Although far behind Schoenith’s Gale V in National Points due to the early season difficulties, Foster and Tempo VII continued their domination of the Unlimited Class. The super fast Lombardo craft coasted to victory in both ends of a two heat exhibition doubleheader at New Martinsville, West Virginia and scored a record-breaking three heat triumph at the International Cup in Elizabeth City, North Carolina on the Pasquotank River with a three mile lap 0f 105.987, a 15 mile heat of 104.775, and a 45 mile race of 102.469.

Inclement weather necessitated a two week postponement of the Indiana Governor’s Cup at Madison and allowed the fleet fourteen additional days to better prepare for one final go at the matchless Lombardo-Foster combo, the most successful in Thunderboating since the Miss Pepsi vintage year of 1951. But the result was the same. Tempo VII took Heat 1-A at 102.079 - the first 100 plus clocking ever on the narrow Ohio River - to outdistance second place Lee Schoenith and Gale V which checked in at 97.052. The remainder of the event was reduced to an exhibition with Danny Foster throttling down to 84.945 and 84.230 for the spectators’ benefit to win the next two 15 mile outings by a tick of the clock over 1955 Season Point Champion Gale V which had Bill Cantrell behind the wheel during the Second Heat but with no change in the order of finish.

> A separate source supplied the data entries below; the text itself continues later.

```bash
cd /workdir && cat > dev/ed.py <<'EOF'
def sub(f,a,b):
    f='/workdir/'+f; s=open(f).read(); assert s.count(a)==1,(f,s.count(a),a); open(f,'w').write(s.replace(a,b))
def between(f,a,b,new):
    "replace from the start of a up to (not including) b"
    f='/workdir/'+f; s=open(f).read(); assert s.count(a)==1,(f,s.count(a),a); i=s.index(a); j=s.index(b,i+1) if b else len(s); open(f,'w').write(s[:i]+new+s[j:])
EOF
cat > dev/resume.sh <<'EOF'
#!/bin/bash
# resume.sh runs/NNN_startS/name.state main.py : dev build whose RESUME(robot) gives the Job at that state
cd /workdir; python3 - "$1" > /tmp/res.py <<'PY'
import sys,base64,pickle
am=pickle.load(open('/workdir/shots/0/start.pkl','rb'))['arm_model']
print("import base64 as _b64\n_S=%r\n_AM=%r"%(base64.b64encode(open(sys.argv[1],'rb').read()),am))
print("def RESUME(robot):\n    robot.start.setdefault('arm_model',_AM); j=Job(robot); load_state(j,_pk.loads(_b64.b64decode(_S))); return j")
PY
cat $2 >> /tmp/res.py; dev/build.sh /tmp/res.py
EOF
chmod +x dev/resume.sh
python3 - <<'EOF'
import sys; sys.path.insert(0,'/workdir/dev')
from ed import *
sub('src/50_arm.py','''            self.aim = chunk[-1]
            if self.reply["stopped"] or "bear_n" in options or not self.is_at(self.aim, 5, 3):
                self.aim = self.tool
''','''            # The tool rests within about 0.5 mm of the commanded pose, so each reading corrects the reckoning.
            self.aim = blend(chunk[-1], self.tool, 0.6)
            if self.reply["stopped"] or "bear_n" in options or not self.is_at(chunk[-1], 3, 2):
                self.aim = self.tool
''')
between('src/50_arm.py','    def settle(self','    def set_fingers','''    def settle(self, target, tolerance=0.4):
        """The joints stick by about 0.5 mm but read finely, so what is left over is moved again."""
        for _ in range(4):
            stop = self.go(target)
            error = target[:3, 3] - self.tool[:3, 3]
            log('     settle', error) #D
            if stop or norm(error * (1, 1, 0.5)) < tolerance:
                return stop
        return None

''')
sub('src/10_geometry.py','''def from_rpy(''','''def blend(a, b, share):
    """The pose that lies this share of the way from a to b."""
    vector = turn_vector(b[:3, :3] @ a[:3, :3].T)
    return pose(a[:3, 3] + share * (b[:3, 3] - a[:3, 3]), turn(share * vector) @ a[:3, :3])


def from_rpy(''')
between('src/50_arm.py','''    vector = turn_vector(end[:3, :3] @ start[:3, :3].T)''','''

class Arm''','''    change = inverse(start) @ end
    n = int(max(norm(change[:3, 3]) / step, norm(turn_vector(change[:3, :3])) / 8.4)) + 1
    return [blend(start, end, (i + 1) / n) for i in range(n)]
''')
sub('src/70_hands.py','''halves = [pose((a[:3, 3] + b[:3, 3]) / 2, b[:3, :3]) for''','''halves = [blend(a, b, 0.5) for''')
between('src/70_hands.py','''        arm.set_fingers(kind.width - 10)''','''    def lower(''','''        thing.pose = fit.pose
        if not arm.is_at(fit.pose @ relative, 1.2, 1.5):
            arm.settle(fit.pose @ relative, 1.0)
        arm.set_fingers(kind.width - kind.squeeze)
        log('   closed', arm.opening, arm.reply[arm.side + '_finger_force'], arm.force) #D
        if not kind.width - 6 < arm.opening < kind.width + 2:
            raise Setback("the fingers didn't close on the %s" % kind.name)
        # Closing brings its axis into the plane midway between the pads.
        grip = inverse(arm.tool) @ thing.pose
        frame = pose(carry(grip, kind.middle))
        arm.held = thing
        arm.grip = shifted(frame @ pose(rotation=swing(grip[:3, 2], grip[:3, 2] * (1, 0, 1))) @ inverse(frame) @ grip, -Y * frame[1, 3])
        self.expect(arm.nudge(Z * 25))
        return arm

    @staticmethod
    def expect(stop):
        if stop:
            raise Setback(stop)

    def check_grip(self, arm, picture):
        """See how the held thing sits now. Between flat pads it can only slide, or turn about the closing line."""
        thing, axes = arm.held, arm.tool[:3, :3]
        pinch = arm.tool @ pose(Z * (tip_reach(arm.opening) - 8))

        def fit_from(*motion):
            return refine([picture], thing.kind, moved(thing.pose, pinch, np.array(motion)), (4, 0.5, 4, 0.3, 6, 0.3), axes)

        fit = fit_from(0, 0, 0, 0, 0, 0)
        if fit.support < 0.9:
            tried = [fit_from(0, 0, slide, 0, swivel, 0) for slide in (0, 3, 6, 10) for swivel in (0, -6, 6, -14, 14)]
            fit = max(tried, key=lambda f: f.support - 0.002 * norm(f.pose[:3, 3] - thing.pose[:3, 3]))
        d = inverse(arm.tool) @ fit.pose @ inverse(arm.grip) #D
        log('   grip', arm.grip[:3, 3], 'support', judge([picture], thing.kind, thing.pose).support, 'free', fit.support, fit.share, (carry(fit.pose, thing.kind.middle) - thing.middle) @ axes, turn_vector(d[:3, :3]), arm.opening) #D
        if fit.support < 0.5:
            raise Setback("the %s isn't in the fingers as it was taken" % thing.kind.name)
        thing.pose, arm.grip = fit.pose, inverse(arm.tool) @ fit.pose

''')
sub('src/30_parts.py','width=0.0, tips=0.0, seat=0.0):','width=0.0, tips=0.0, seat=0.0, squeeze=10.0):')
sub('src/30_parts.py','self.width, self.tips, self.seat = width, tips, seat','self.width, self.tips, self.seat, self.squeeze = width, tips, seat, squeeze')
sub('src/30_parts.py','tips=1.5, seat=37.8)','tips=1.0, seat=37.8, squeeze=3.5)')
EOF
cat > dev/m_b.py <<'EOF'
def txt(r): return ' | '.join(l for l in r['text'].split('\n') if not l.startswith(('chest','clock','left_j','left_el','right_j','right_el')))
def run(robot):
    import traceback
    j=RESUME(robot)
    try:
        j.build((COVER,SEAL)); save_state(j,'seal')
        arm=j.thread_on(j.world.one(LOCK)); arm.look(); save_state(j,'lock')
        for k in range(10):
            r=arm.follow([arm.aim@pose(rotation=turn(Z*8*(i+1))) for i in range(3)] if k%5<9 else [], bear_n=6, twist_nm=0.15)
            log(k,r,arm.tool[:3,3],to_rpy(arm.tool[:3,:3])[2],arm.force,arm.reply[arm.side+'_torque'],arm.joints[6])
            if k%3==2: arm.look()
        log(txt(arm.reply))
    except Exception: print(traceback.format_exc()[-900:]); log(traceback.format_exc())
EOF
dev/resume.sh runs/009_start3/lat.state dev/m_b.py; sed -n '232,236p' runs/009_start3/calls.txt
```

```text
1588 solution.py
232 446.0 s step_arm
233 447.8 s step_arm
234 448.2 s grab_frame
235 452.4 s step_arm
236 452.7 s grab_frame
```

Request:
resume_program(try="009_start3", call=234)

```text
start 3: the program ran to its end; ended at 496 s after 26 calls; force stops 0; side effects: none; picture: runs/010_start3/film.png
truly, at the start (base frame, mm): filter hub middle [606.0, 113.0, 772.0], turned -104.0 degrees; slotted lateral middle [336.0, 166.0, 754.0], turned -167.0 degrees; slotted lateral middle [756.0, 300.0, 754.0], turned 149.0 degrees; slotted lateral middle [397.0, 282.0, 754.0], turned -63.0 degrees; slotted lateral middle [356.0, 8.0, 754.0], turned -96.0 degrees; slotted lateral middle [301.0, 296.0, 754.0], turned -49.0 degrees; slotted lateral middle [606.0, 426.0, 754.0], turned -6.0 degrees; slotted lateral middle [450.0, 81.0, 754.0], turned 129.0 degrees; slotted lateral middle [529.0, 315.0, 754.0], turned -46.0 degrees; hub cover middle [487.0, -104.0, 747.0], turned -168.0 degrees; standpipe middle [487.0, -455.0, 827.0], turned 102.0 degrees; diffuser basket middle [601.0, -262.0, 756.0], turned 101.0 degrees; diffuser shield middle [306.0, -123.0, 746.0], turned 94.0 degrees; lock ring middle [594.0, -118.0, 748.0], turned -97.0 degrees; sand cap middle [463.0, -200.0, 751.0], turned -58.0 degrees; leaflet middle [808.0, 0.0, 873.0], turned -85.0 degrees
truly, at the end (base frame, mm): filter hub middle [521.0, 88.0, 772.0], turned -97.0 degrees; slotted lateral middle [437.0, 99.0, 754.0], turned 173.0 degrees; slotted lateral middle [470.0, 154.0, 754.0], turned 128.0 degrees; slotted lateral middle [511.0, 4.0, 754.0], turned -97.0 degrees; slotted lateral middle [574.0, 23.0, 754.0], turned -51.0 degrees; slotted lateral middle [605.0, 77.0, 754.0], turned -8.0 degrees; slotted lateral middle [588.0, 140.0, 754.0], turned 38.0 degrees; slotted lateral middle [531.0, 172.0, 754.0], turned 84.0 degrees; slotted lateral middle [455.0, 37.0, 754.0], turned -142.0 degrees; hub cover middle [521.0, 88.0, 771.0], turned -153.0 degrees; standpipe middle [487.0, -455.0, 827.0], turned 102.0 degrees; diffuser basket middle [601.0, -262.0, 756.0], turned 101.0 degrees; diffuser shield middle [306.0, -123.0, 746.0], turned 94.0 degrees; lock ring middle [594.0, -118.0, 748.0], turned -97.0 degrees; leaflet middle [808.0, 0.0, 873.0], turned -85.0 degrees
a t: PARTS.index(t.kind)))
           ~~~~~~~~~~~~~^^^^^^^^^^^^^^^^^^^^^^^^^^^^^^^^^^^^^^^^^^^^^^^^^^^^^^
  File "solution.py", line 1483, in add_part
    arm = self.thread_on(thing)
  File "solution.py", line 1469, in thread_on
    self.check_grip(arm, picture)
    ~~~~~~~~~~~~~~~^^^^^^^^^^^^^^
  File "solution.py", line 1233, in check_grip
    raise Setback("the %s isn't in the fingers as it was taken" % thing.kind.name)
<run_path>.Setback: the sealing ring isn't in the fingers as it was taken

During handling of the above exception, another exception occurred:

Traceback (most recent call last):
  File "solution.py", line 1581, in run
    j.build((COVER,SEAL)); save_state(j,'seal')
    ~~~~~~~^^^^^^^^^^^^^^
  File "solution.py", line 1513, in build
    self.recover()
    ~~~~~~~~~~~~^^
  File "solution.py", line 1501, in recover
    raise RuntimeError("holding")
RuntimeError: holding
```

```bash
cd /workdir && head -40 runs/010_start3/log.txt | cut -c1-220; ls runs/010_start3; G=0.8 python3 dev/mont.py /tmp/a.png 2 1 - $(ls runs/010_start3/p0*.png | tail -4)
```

His victory at Madison was Lombardo’s last major appearance as a boat racer although he did send Tempo VII to one event in 1956 before selling it to Chuck Thompson. In the years that followed, Guy experimented with a pickle-forked Les Staudacher jet craft called Tempo ALCOA in association with the Aluminum Company of America. But the boat was completely destroyed in a test run while running on remote control at an estimated 250 miles per hour on Saginaw Bay near Kawkawlin, Michigan in 1960.

By now, Lombardo no longer had free summer time to devote to the racing business. Guy had deeply committed himself to a new career as producer of musical comedies in an outdoor stadium at Jones Beach in addition to other commercial pursuits exclusive of directing an internationally prominent orchestra.

Although retired as an active racer, Lombardo never strayed very far away from the roar of the Thunderboats. For years, he served as Honorary Chairman of the President’s Cup Regatta. In 1971, he presented the Gold Cup to Miss Madison's Jim McCormick. In 1963, Guy consulted on the production of a television film with a boat racing theme filmed near St. Petersburg, Florida. An interested spectator was one Bernard Leroy Little - a local aircraft sales executive - who became "hooked" on the sport after taking a ride with Lombardo in a new Staudacher-built Unlimited. Little bought the craft on the spot and campaigned it as one of a successful series of boats named Miss Budweiser.

Guy Lombardo’s "Last Hurrah" as a boat racer occurred in February, 1977 only a few months prior to his passing. At the National Awards Banquet in Miami, the Unlimited Racing Commission presented the J. Lee Schoenith Award to Lombardo in grateful recognition for his long term conrtibution to the betterment of hydroplane racing.

Very few men in competitive power boat history have ever demonstrated the uncanny knack of generating newspaper headlines over a long period of time by their mere presence at a race site. Only the names of Gar Wood, Bill Muncey, and Guy Lombordo come immediately to mind. The bandleader/boat racer’s death has left a void that can never be filled but his "Auld Acquaintance" will never be forgotten.